In EduBlog Insights, Anne Davis includes the following quote from Donald Leu:

The new literacies include the skills, strategies, and insights necessary to successfully exploit the rapidly changing information and communication technologies that continuously emerge in our world. A more precise definition of the new literacies may never be possible to achieve since their most important characteristic is that they regularly change; as new technologies for information and communication continually appear, new literacies emerge (Bruce, 1997; Leu, in press a; Reinking, 1998). Moreover, these changes often take place faster than we are able to completely evaluate them. Regular change is a defining characteristic of the new literacies.

This simple observation has profound consequences for literacy and literacy education. The continuously changing technologies of literacy mean that we must help children learn how to learn new technologies of literacy. In fact, the ability to learn continuously changing technologies for literacy may be a more critical target than learning any particular technology of literacy itself.
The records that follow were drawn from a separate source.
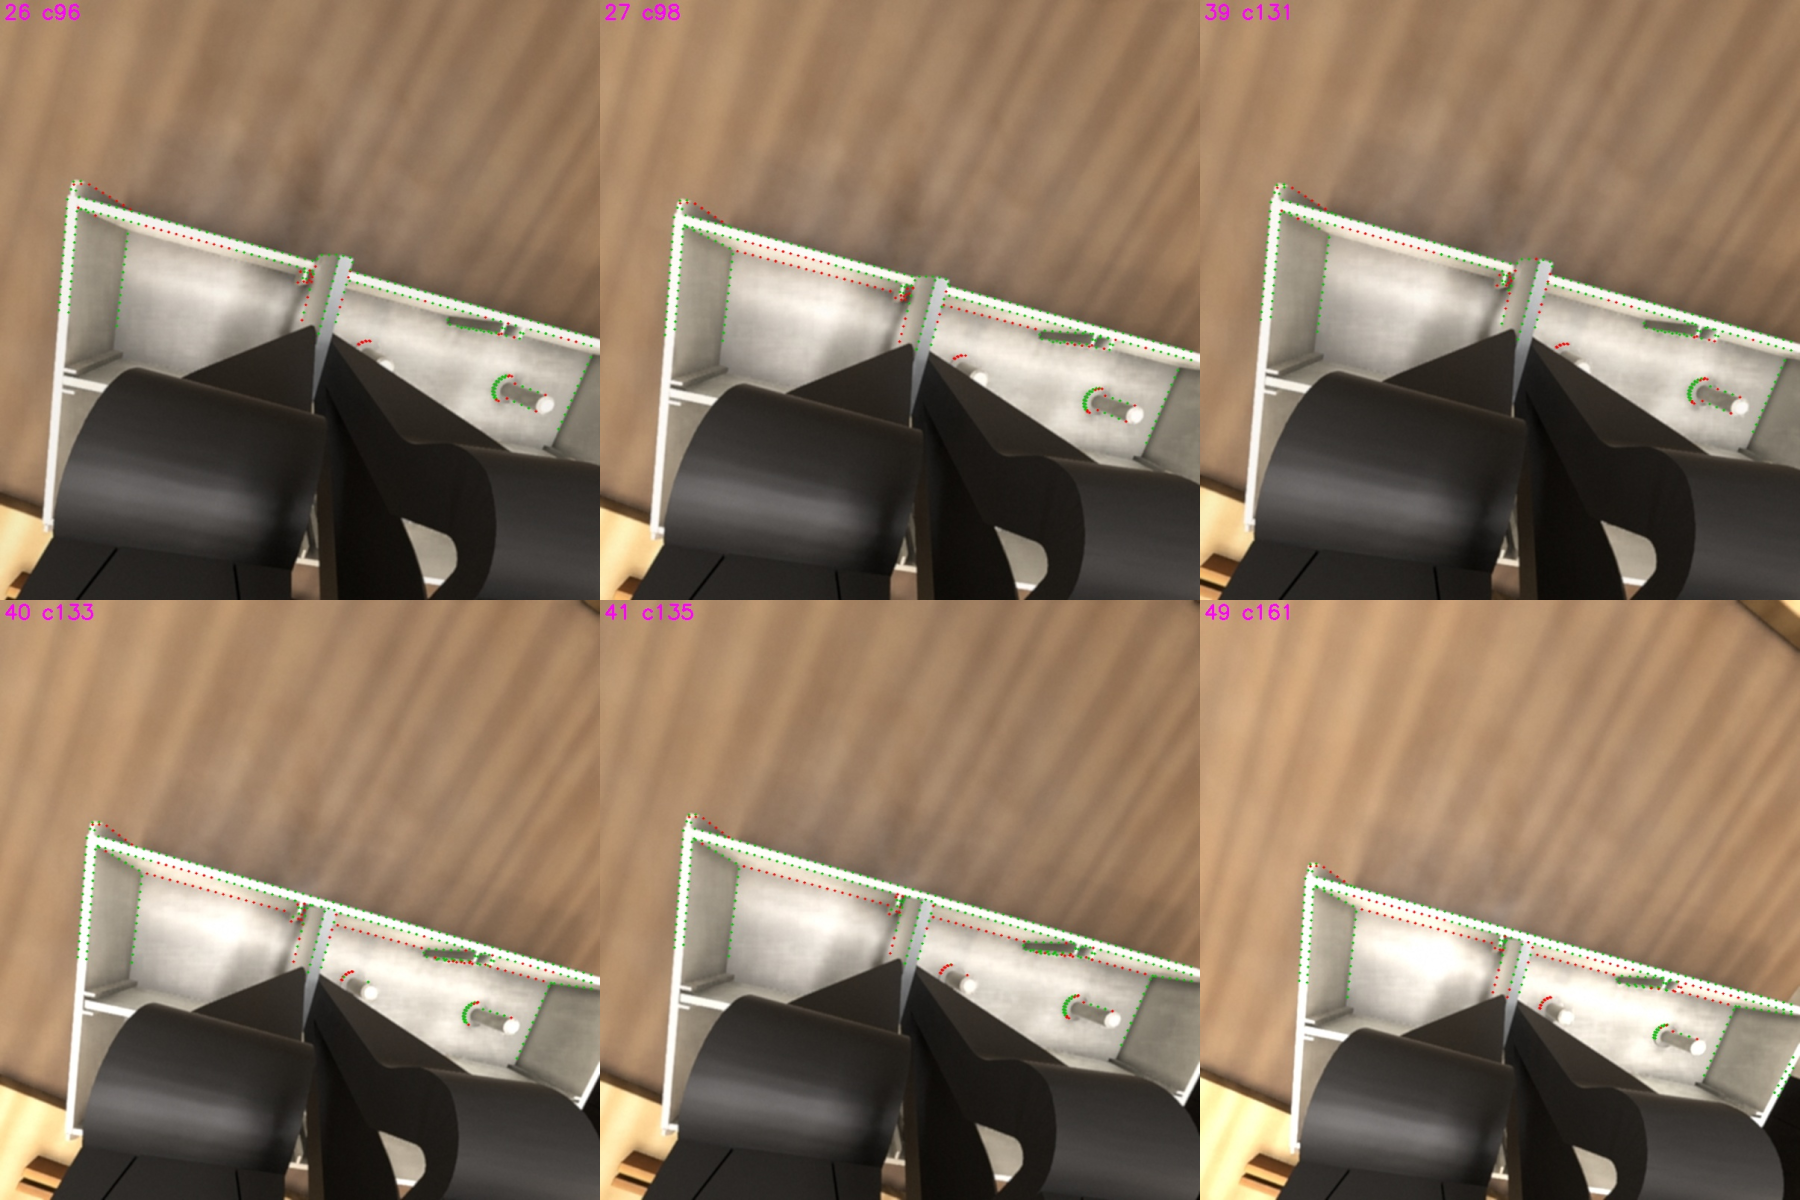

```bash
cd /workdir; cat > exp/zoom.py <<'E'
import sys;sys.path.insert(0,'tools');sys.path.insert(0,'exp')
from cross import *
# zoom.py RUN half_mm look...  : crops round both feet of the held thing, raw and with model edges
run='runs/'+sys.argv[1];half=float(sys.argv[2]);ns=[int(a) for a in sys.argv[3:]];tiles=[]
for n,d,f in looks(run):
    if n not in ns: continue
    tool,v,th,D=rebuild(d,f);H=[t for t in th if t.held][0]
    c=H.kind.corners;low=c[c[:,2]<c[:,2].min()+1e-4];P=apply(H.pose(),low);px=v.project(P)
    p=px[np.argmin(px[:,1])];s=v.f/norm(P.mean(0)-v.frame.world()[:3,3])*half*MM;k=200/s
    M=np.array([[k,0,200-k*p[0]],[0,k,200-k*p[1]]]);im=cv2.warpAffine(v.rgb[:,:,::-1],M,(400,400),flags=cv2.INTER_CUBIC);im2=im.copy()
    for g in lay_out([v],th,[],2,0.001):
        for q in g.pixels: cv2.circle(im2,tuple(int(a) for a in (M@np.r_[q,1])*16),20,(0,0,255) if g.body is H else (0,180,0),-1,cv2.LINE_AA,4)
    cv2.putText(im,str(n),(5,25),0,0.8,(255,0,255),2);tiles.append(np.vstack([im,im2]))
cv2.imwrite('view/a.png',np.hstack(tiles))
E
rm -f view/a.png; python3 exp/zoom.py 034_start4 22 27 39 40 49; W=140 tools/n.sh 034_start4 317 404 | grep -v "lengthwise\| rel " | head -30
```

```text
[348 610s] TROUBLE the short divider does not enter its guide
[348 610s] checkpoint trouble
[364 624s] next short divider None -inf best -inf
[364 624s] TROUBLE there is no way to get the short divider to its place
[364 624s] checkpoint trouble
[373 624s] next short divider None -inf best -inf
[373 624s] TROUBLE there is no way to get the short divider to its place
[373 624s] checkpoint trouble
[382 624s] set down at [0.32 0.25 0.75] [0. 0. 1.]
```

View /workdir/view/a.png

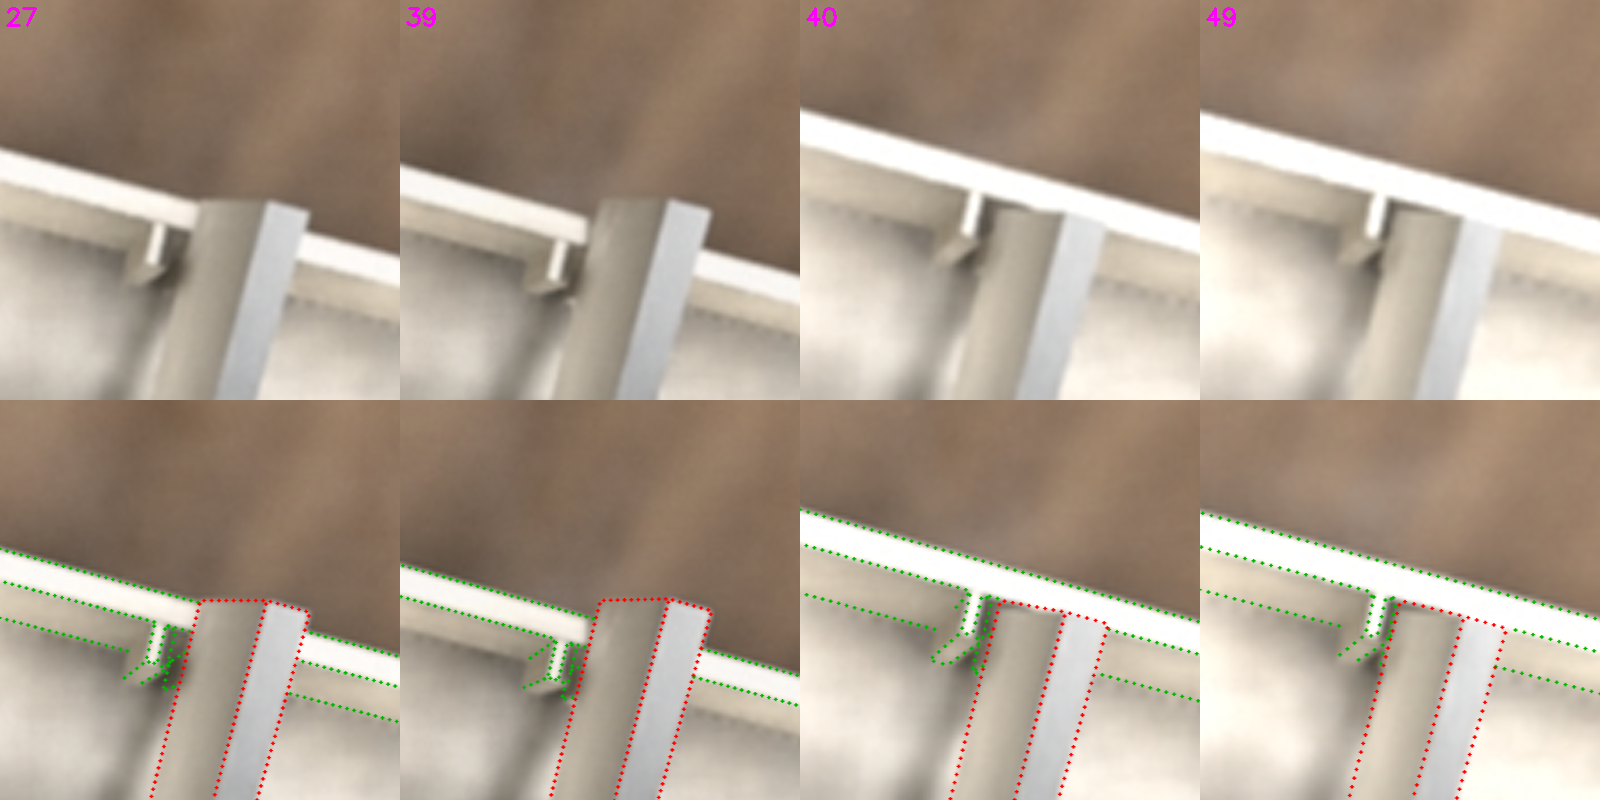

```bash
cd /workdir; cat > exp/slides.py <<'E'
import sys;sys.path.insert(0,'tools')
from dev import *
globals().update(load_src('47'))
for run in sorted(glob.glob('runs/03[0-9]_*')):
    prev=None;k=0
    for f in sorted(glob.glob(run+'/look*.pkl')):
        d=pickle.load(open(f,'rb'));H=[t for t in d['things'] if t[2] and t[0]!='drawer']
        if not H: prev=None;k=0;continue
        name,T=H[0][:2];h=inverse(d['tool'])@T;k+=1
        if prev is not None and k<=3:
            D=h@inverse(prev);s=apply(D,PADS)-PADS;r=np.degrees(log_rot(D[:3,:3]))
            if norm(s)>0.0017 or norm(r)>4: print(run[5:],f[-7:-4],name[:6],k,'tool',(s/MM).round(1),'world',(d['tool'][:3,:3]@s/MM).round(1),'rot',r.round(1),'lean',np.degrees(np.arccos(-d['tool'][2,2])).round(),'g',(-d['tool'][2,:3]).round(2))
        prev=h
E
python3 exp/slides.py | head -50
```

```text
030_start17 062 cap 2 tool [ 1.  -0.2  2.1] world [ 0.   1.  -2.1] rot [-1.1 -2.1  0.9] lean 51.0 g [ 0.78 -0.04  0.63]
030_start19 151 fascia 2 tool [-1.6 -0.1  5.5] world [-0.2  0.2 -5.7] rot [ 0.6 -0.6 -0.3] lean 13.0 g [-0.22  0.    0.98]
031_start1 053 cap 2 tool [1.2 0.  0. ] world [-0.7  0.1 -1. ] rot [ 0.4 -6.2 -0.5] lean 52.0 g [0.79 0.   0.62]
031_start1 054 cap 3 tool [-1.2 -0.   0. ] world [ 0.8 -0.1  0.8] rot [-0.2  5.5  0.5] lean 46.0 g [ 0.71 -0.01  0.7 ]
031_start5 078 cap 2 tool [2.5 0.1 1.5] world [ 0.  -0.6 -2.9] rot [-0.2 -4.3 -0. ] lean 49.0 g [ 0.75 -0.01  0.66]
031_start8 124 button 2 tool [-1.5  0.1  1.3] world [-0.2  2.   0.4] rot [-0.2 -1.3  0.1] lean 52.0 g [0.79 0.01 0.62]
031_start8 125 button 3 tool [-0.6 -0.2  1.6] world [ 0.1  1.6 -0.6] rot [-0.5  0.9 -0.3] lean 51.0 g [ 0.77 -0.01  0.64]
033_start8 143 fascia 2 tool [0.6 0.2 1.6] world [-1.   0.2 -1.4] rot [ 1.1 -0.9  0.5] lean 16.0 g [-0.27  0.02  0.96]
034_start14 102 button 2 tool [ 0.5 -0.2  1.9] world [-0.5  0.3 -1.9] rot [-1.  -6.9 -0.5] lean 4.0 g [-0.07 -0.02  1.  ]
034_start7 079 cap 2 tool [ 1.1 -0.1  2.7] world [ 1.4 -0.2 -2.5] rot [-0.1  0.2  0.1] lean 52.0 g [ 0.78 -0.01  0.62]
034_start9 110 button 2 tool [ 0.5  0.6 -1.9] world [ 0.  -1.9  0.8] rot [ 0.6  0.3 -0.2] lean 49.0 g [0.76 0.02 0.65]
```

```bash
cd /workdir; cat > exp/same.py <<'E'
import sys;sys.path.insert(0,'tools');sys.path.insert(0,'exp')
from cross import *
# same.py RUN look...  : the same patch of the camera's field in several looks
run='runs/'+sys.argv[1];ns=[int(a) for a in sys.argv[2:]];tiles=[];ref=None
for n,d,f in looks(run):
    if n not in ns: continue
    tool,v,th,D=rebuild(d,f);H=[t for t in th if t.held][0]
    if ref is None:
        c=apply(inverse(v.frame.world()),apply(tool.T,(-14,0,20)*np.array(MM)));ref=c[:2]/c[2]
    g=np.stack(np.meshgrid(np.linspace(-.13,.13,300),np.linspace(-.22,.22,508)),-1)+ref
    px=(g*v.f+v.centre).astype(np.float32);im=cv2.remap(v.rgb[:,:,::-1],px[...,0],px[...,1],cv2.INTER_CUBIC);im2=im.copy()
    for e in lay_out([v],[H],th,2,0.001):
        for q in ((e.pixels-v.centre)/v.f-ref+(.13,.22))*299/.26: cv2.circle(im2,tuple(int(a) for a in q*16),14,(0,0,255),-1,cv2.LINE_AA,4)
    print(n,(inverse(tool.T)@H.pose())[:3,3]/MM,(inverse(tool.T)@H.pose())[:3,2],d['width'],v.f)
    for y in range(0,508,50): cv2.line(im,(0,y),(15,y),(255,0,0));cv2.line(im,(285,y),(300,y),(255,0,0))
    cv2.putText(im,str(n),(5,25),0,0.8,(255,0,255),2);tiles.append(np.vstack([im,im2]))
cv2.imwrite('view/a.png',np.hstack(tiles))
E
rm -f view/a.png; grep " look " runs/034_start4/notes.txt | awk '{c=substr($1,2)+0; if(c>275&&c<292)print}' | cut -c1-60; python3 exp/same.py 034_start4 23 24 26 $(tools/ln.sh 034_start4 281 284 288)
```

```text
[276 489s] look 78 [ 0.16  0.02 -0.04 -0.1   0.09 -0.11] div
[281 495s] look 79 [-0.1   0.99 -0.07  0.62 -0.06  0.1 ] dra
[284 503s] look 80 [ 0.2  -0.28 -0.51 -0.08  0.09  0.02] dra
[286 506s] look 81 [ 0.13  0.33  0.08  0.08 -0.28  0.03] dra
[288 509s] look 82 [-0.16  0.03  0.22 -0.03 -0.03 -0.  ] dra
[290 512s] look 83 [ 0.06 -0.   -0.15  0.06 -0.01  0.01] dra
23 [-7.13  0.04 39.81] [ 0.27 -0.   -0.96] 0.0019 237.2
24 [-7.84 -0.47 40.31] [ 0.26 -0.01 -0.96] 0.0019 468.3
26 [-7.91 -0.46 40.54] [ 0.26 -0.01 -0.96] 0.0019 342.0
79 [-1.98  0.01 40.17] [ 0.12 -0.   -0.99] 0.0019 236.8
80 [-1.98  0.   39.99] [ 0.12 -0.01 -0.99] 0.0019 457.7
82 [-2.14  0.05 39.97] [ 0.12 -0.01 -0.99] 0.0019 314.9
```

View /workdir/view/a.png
Leu uses the word “literacy” a lot, so I think it might be useful to define it so we’re all on the same page.  The OED defines literacy as “The quality, condition, or state of being literate; the ability to read and write” and “In extended use (usually with modifying word): The ability to ‘read’ a specified subject or medium; competence or knowledge in a particular area.”  Literacy is not relegated to the English classroom; literacy is the ability to “read” texts, and a text can be anything.  A website, the way I dress, the design of a room, a book cover, a CD insert, the blanket I choose for my bed are all texts to be read – they all create meaning.  The math classroom, the way it is set-up, the way the teacher presents herself and communicates are all pieces of a text that work together to create meaning:  how the teacher feels about her subject and her students, how the students can read that feeling and be excited (or not so excited) about the learning process in that room.  Everything we do communicates, and we need to teach our students the ability to read many types of communication.  When a student accesses a website, which is often, the student needs to have the literacy skills to read that website, to gather its implicit messages, to see whether the website is created by a credible source, to be able to glean what the website wants the student to believe, and be able to engage with those messages critically.  To teach our students critical engagement with rather than passive consumption of the world around them, we need to teach them literacies, or as David Leu refers to it, the “new literacies” that  “include the skills, strategies, and insights necessary to successfully exploit the rapidly changing information and communication technologies that continuously emerge in our world.”  I don’t love the word “exploit” – so utilitarian – but I do like the words “engage with” with suggest an active, critical mind that can understand the implicit meanings in any given text and evaluate that meaning as valid or invalid, true or false or a mixture of the two.

Another helpful quote –

“It is not just a matter of transferring classroom writing into digital spaces. Teachers need to address writing for a public audience, how to cite and link and why, how to use the comment tool in pedagogical ways, how to read web materials more efficiently as well as explore other ways to consider pedagogical uses of blogs. Blogging requires us to teach students to critically engage media. Students need instruction on how to become efficient navigators in these digital spaces where they will be obtaining a majority of their information….Blogs foster ownership and choice. They help lead us away from students trying to find what the teacher wants in terms of an answer.” Anne Davis, EduBlog Insights

This chunk of text helps me understand more of blogging’s usefulness – why would we write on a blog rather than on paper, I wonder?  Davis makes the helpful (and cited around the edu-blogosphere point) that blogging is “not just a matter of transferring classroom writing into a digital space.”  Blogging can help students become aware that when one writes one is always writing for an audience (a potentially global one), that media is more than something to passively consume.  It can help us teach our students how to be active and thoughtful citizens, and they can be excited about that because the feedback they might get on their blogging could come from voices all over the world.  Bo Adams talks about that encouraging phenomenon in It’s All About Learning: “If we truly  are preparing students to lead and serve in a changing world, then we should teach students to utilize respectfully and responsibly the methods and processes that can be used in an engaged and purposeful citizenry.”

Final thought:  it seems that some of these blogs feature educators reflecting on theories and ideas, others are about the daily activities, successes, and failures in the actual classroom.  Others have student collaboration.  It seems like one could potentially run several different blogs.  Is it better to separate these purposes across several different blogs or put them all into one and use tagging to differentiate the various types of posts?  Thoughts?